Opinião

A Lei não reconhece amor, nem tijolos pagos a dois – Por Rui Pires da Silva

Durante muito tempo, muitos casais em Portugal viveram com a certeza de que
tudo o que se constrói juntos dentro de um casamento pertence, naturalmente,
aos dois. Afinal, se ambos contribuem, seja com dinheiro, tempo, ou esforço,
para erguer uma casa, parece lógico que essa casa seja de ambos. Mas a
realidade legal pode ser bem diferente, e, para muitos, até injusta.




Recentemente, uma decisão do Supremo Tribunal de Justiça veio lançar luz
sobre uma questão que afeta milhares de casais: o que acontece à casa
construída num terreno oferecido pelos sogros a apenas um dos membros do
casal? Em caso de divórcio, quem fica com a casa?

A resposta, embora juridicamente sólida, pode ser difícil de aceitar: a casa é
considerada bem próprio do cônjuge que recebeu o terreno. Mesmo que o outro
tenha contribuído financeiramente, acompanhado a construção, escolhido os
materiais ou ajudado em todas as fases da obra, não tem direito à casa, apenas à
compensação pelo valor investido.

O bastonário da Ordem dos Notários, Jorge Batista da Silva, explicou
recentemente esta questão com clareza. Segundo ele, um terreno doado
constitui um bem próprio e, como a casa está “colada” ao terreno, acaba por
seguir o mesmo regime jurídico, não entra na partilha de bens, mesmo que o
casal esteja casado sob o regime de comunhão de adquiridos.

Isto significa que, legalmente, a casa é de quem recebeu o terreno. O outro
cônjuge pode, sim, pedir uma compensação, mas não tem qualquer direito à
propriedade do imóvel.

Esta situação levanta questões importantes: será justo que uma casa construída
com esforço conjunto acabe por ficar apenas com uma das partes? É aceitável
que alguém que contribuiu durante anos para construir um lar fique sem teto,
só porque o terreno não estava em seu nome?

Infelizmente, o Direito não olha para sentimentos nem para memórias, olha
para documentos, registos e titularidades. E é precisamente por isso que é tão
importante estar informado e prevenir problemas futuros.

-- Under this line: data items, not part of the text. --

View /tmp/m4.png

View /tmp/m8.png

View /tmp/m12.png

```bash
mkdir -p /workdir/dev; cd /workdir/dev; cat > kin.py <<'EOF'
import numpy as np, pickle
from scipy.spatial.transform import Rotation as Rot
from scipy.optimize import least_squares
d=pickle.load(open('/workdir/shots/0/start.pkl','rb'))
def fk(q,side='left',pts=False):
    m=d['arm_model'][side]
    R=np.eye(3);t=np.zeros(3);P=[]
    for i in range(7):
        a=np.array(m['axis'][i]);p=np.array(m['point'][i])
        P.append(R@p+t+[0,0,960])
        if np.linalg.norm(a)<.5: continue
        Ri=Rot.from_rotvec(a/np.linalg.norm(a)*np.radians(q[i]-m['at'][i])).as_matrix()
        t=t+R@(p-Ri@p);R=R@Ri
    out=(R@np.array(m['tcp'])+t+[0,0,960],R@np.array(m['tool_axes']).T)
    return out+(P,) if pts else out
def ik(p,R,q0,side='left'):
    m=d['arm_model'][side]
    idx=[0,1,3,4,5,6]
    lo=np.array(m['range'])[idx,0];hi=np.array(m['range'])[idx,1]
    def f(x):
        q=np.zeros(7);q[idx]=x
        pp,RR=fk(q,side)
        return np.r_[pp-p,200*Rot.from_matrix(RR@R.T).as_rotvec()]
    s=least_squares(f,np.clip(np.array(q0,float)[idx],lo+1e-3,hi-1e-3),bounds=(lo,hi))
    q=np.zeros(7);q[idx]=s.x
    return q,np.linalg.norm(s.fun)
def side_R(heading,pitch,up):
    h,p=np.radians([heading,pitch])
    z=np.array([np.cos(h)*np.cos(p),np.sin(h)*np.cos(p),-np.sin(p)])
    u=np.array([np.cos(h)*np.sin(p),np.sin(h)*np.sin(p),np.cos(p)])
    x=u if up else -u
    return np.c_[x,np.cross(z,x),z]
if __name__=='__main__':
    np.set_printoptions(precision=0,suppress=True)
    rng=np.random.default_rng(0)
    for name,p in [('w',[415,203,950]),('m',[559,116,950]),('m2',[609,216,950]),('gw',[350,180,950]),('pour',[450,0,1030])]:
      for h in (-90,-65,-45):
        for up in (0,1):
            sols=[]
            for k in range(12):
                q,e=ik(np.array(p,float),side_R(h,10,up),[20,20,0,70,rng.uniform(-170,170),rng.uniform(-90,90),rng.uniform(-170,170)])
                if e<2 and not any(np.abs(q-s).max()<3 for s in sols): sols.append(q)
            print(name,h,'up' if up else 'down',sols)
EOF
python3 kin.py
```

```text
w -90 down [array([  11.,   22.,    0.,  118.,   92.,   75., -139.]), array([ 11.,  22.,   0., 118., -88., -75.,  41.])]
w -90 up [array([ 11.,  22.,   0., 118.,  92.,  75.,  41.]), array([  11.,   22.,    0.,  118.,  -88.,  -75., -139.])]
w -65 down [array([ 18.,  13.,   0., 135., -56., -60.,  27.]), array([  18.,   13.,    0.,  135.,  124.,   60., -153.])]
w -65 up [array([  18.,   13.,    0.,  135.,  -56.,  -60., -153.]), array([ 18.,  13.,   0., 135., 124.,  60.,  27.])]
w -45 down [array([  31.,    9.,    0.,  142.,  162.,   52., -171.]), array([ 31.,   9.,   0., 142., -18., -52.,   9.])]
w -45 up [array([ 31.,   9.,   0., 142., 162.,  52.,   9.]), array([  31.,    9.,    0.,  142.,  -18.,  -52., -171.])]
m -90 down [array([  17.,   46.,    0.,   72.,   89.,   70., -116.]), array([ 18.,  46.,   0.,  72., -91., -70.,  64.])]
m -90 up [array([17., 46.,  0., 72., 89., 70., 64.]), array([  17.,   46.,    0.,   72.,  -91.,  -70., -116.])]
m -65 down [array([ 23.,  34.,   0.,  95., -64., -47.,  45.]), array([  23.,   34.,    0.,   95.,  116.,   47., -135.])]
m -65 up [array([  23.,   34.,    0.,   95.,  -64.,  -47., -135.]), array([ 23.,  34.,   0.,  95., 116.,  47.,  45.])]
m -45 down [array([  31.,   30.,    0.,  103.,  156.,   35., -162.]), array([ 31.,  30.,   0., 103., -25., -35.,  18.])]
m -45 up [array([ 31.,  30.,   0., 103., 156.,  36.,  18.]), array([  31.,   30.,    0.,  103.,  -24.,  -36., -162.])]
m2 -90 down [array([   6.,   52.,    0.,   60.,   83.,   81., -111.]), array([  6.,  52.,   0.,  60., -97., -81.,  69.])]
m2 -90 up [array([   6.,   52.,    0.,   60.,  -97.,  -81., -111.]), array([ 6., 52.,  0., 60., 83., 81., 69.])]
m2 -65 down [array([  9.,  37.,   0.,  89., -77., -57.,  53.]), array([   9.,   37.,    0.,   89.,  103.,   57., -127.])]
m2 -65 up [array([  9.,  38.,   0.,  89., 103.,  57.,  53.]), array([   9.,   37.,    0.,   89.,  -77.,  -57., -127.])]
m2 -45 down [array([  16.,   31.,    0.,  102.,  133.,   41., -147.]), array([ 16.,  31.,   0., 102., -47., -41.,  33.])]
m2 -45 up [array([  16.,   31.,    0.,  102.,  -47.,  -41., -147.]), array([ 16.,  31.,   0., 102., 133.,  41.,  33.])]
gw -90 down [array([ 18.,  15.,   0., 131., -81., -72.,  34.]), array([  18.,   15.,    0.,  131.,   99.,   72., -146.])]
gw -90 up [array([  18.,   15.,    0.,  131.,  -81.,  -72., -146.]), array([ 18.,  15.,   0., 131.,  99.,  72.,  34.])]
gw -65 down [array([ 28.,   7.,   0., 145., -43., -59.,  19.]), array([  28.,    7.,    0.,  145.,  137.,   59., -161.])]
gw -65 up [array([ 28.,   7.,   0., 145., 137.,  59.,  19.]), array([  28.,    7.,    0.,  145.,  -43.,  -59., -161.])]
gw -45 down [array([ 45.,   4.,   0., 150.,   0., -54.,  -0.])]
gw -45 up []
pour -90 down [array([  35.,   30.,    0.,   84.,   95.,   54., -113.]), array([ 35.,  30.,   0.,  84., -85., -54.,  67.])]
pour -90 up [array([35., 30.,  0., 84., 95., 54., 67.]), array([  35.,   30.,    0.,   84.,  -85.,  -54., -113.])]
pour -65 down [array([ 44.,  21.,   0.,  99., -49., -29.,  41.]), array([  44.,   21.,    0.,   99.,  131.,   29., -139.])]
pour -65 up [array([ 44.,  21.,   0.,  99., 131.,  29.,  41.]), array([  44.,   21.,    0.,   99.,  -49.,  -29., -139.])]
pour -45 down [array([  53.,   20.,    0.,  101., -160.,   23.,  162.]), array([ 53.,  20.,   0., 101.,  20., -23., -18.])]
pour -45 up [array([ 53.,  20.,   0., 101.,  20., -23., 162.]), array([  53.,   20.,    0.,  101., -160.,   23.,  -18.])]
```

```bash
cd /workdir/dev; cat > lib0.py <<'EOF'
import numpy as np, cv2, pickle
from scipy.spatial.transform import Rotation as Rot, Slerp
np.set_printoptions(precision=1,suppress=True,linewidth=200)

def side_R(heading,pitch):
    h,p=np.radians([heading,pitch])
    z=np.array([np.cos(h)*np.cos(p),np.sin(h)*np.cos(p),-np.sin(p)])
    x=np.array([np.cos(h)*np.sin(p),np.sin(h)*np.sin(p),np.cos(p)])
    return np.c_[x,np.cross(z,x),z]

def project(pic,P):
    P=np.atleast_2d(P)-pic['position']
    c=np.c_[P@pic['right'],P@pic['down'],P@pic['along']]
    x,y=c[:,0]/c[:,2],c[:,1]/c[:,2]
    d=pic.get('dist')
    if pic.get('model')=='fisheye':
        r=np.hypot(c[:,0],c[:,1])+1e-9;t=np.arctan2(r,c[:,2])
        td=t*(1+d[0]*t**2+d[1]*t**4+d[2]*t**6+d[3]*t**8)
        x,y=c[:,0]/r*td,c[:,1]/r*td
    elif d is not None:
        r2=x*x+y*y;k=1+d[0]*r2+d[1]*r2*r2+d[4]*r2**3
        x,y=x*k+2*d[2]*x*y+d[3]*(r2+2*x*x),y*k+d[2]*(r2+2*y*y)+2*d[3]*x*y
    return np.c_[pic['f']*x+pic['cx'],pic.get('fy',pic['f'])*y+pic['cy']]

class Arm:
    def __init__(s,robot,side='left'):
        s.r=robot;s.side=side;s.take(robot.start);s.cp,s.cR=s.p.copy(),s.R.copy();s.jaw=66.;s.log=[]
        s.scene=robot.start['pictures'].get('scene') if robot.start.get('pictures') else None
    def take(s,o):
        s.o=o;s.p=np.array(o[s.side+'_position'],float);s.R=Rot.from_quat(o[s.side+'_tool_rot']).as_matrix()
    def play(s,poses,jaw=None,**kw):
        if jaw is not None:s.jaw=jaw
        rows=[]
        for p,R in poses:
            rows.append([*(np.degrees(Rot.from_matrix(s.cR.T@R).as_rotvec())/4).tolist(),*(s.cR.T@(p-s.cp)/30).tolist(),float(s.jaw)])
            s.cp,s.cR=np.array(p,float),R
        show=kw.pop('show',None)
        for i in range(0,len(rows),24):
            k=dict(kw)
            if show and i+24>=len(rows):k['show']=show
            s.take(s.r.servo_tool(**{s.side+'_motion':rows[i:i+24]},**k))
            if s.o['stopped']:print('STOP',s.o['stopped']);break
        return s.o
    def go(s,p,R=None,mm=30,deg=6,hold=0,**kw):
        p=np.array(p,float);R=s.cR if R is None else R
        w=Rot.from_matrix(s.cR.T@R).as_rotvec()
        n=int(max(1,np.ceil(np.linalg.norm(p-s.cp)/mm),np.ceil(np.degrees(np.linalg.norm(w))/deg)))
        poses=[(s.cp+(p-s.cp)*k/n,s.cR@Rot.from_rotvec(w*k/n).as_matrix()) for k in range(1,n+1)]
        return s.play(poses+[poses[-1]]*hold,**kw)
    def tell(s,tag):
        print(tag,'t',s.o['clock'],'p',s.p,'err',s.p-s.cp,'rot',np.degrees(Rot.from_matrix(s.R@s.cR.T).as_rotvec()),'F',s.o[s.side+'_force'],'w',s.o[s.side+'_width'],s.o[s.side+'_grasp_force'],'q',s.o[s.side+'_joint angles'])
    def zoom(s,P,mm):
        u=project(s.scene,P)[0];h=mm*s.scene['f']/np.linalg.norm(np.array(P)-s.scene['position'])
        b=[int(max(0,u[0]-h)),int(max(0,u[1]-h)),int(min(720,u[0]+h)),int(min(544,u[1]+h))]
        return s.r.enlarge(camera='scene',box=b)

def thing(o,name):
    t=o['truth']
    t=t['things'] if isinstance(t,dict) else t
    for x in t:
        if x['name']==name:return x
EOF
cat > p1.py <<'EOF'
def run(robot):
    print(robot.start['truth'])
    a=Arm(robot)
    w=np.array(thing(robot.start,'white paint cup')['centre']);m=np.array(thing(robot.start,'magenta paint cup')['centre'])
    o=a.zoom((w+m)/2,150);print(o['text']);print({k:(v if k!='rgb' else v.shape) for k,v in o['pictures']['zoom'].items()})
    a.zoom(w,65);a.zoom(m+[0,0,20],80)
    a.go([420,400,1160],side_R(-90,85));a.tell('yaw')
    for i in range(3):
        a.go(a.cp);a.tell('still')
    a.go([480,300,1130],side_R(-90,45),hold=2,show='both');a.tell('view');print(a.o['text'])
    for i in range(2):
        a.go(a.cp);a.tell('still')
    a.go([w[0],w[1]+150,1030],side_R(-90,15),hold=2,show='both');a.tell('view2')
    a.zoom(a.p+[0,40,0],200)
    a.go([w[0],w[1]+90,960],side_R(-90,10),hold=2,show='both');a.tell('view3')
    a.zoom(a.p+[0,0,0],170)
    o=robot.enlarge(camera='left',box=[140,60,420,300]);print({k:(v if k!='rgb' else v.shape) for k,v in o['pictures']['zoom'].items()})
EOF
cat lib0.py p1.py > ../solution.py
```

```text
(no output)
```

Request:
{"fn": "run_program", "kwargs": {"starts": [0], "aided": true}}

Se está a pensar construir numa propriedade que não está em seu nome, ou se
vai aceitar uma doação que parece inofensiva, pare e pense. Mais do que isso:
fale com um advogado ou com um notário. Um profissional pode ajudar a
redigir acordos que protejam ambos os cônjuges e evitem injustiças caso a
relação termine. Além disso, é fundamental guardar todos os comprovativos de
investimento, desde faturas de materiais até transferências bancárias ou
contratos com empreiteiros. Estes documentos podem fazer toda a diferença se
for necessário provar o que foi investido.

Num país onde a casa representa, muitas vezes, o maior bem de uma família, e
onde as relações familiares se misturam facilmente com o património, é
essencial que o Direito acompanhe a realidade, ou, pelo menos, que os cidadãos
saibam como se proteger dentro dela.

Por isso, antes de dar o próximo passo, informe-se.